La crème, « ça va avec tout »

Si les épices, herbes et condiments étaient peu présents, la crème était l’assaisonnement principal. Dans la mesure du possible, elle pouvait accommoder de multiples aliments : les soupes de courge, les divers gratins de pommes de terre, de pâtes, de poireaux ou de courge, les purées de pommes de terre, les fricassées de légumes (dont celles de courge, d’épinards, de haricots verts), mais aussi la sauce des salades vertes, des haricots verts ou en grains, des betteraves rouges, avec les radis et les fraises, sur les tartines de paria ou vincuit et bien entendu le poulet... ou encore la tasse de café ! Elle entrait dans la confection du boudin, de la tarte à la crème*, du flan et de la tarte au fromage, des boulettes* de porc et même de la pâte à tarte dans certaines familles. En somme, la crème fraîche pouvait être employée de l’entrée au dessert, froide ou chaude, cuisinée ou non. Elle apparaît véritablement comme un aromate qui donne de la saveur aux principaux aliments et les rend appétissants. Mais si elle allait avec de multiples aliments, elle n’était, en réalité, pour des raisons économiques, pas systématiquement utilisée : elle était ajoutée, selon les familles, en quantité plus ou moins importante et surtout à une fréquence variable.

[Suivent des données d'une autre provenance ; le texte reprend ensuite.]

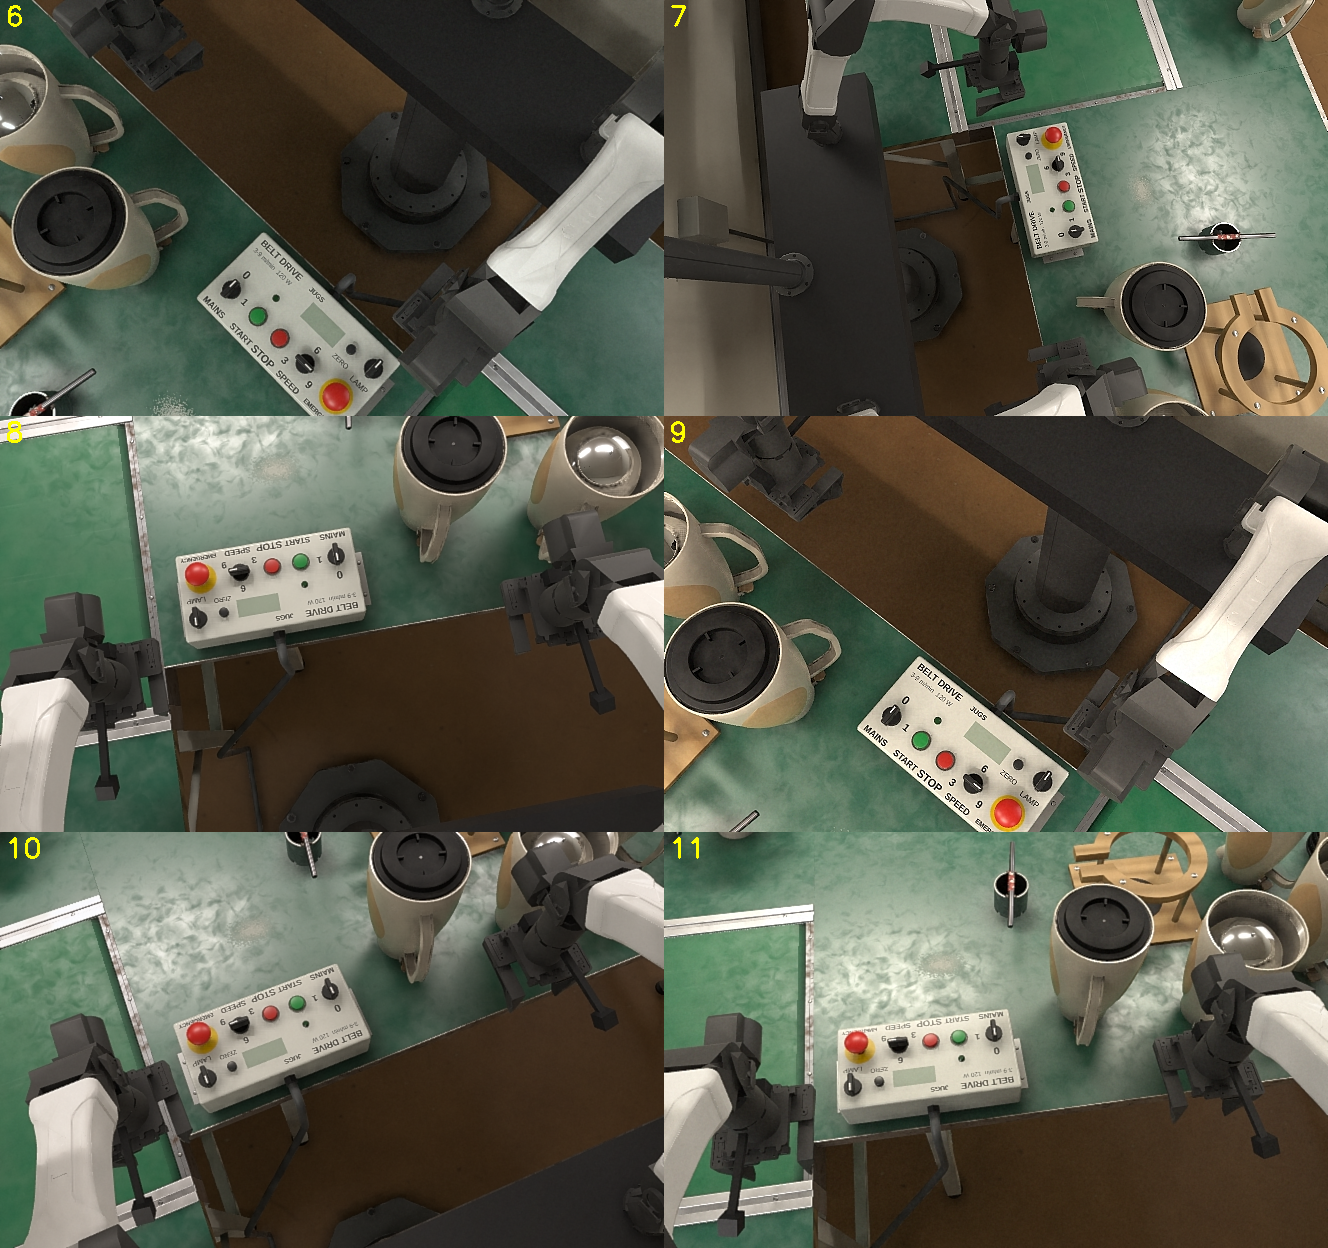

Il ressort, de cette utilisation de la crème, une association singulière, très courante, avec le vinaigre qui se manifeste tant dans les sauces de salade et des betteraves rouges, que dans les fricassée de courge, la cuisson des oeufs au plat ou la tarte à la lyonshe.

Si la crème reste un assaisonnement caractéristique de la cuisine bressane, elle fait l’objet d’une évolution similaire à celle du beurre : elle reste très consommée dans certains ménages mais tend à l’être beaucoup moins dans d’autres : « ‘ben on parle beaucoup de crème, mais on n’en mange pas tant que ça maintenant. C’est vrai qu’avant on cuisinait beaucoup, beaucoup à la crème ’». Cependant les aliments qu’elle assaisonne ont évolué. Ainsi, de nouveaux produits, tels que les fromages blancs, les escalopes de poulets ou de dinde, les endives au jambon ou encore les escargots et les grenouilles, sont maintenant cuisinés ou servis avec de la crème fraîche : « ‘les escargots se mangeaient essentiellement au beurre autrefois alors qu’aujourd’hui dans les restaurants tu manges des escargots à la crème. Et les grenouilles aussi on les mange à la crème aujourd’hui’ ». Mais si cette matière grasse est désormais ajoutée à de nouveaux aliments, à l’inverse, se raréfient certaines préparations à base de crème comme les sauces de salade verte ou de betterave. Beaucoup de Stéphanois ont arrêté cet assaisonnement ou ne le réalisent qu’occasionnellement. De manière générale, l’assaisonnement singulier à la crème et au vinaigre risque de tomber en désuétude. En effet, outre le déclin des sauces à la crème, les tartes à la lyonshe ont quasiment disparu, les oeufs sont rarement ainsi assaisonnés, etc. Seules les courges, et désormais également les courgettes, sont parfois cuisinées en fricassée, assaisonnées de ces deux ingrédients.